兩名仙官立刻上前,架起癱軟的檢察官就往外拖。他掙扎著,嘶吼著:“我沒有!是這小子陷害我!是仙界的人讓我這么做的!你們不能信他!”
“仙界的人?”蘇墨心里一動,剛想追問,檢察官已經被拖出了殿堂,聲音很快就消失在門外。
他說的“仙界的人”是誰?是他背后的勢力嗎?
蘇墨正琢磨著,法官的聲音再次響起,帶著一絲凝重:“蘇墨,雖然‘盜取基因’的指控不成立,但你私闖洪荒禁地、亂引靈氣潮汐的罪名,依舊需要調查。”
蘇墨的心一下子又提了起來。
還有兩個罪名!
而且,檢察官最后喊的“仙界的人”,像一根刺扎在他心里——這背后顯然還有更大的陰謀,針對他的,恐怕不只是這一個陰鷙的檢察官。
更讓他不安的是,剛才回憶起導師的話,“基因特殊,沾了故人的念想”,這到底是什么意思?盤古開天藤的基因和奶奶舊照之間,到底藏著什么秘密?
阿禾的聲音帶著疲憊,機械藤的光芒也暗了下去:“蘇墨,你沒事就好。剛才檢察官說的‘仙界的人’,我會立刻去查。接下來,我們還要應對另外兩個指控,我會盡快整理洪荒和靈氣潮汐的資料,幫你自證清白。”
蘇墨點點頭,心里卻沒底。
私闖洪荒?他根本不記得自己去過。
亂引靈氣潮汐?那明明是靈氣自己爆發的,還差點毀了隱霧山的靈田。
可這一次,他還能這么幸運,找到證明自己清白的證據嗎?
他看著小臂上的盤古開天藤,葉片已經恢復了淡金色,卻依舊緊緊纏著他攥著舊照的手,靈氣波動里帶著一絲不安;衣兜里的熵寂花涼絲絲的,像是在提醒他,危險還沒結束。

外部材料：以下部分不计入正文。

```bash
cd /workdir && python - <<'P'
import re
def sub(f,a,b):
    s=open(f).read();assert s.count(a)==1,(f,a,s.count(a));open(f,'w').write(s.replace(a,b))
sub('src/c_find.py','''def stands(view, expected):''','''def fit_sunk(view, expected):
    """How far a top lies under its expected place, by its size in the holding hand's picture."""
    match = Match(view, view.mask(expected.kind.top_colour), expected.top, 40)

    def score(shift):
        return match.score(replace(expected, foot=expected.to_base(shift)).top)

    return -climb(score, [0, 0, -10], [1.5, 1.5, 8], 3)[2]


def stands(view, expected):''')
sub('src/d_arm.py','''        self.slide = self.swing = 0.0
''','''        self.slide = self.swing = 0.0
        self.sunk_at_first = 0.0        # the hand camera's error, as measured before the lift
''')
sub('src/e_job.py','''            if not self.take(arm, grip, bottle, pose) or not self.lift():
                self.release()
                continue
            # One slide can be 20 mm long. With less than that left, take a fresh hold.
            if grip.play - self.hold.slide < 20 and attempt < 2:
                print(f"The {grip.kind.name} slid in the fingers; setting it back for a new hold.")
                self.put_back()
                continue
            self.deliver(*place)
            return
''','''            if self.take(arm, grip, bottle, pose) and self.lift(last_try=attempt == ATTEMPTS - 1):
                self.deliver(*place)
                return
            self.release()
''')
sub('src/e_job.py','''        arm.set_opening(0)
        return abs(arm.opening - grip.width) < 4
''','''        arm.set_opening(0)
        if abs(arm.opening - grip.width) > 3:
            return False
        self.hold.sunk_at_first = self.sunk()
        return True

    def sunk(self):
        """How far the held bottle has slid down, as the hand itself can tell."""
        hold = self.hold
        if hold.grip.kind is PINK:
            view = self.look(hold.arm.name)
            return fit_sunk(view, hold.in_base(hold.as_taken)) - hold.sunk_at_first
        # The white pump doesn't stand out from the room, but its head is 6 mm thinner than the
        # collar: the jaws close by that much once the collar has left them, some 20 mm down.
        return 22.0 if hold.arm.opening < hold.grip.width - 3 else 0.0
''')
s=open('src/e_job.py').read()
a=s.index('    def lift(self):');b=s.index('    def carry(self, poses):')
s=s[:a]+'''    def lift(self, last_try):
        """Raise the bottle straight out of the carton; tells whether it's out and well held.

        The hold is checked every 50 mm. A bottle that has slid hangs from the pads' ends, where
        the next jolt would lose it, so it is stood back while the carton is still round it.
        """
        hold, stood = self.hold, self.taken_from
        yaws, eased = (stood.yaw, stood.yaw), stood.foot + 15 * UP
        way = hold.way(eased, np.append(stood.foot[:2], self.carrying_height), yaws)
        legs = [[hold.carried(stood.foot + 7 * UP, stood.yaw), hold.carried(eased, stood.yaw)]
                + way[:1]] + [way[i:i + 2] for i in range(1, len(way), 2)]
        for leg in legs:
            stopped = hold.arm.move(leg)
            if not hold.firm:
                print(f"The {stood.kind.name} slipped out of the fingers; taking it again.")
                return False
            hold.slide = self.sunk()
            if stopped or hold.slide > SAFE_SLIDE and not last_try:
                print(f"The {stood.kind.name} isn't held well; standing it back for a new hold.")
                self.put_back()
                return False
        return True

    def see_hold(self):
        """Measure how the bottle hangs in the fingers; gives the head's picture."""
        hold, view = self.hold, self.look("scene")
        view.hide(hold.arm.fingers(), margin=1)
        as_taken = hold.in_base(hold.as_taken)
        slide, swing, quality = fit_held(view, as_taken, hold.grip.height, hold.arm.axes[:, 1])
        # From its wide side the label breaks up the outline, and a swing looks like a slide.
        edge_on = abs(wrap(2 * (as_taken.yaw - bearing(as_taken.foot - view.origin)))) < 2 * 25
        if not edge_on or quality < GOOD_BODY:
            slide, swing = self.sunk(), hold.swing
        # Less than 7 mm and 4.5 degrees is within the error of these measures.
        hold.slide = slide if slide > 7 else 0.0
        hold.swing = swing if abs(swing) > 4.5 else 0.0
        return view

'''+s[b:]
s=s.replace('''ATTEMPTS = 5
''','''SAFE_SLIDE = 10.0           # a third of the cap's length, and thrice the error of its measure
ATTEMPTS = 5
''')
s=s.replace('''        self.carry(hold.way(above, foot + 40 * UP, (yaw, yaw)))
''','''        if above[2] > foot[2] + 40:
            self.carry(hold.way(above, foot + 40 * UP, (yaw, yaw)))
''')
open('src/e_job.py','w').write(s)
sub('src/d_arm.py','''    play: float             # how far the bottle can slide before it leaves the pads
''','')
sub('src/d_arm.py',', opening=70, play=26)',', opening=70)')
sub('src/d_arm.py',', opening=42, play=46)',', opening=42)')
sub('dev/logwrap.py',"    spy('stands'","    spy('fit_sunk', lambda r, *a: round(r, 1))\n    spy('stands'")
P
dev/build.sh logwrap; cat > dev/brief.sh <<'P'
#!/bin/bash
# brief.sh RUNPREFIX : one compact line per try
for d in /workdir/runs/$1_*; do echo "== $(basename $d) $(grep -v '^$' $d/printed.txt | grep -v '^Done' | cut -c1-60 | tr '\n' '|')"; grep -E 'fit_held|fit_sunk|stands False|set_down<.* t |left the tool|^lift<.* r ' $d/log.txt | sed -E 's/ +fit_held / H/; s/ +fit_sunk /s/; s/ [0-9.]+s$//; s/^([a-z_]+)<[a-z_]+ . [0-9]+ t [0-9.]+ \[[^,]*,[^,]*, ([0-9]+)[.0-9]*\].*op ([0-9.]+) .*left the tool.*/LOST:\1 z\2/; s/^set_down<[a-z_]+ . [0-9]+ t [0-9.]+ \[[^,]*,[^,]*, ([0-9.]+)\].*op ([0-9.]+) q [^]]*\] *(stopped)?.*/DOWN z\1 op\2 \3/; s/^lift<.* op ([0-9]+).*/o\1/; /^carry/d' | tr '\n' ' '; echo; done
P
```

仙眾的議論聲漸漸平息,可蘇墨能感覺到,還有不少仙官的目光帶著敵意,像是不相信他真的是清白的,更像是在盯著他身上的靈植,眼神貪婪又陰狠,跟餓狼盯著肥肉似的。
法官站起身,聲音威嚴:“今日庭審暫歇。三日后,繼續審理蘇墨私闖洪荒、亂引靈氣潮汐一案。退庭!”
仙官們陸續散去,殿堂里的壓迫感漸漸消失,可蘇墨的心卻沉了下去。
三日后的庭審,只會更加兇險。
他不知道,檢察官背后的“仙界的人”會使出什么手段,也不知道,自己缺失的記憶里,還藏著多少和洪荒、和靈氣潮汐相關的秘密。
更讓他擔心的是,隱霧山和村民雖然有林蒼盯著,可仙界勢力龐大,萬一他們暗中動手,林蒼能護住大家嗎?
蘇墨抬手擦掉額頭的冷汗,握緊了手腕上的機械藤,指尖緊緊攥著奶奶的舊照。
不管接下來會遇到什么,他都不能退縮。
為了隱霧山的村民,為了他的靈植,為了弄明白奶奶舊照和靈植基因的秘密,為了查清導師留下的真相,他必須撐下去。
只是他不知道,三日后等待他的,將會是比偽造證據更致命的陷阱,而那所謂的“仙界的人”,早就暗中布好了天羅地網,就等著他三日后自投羅網呢。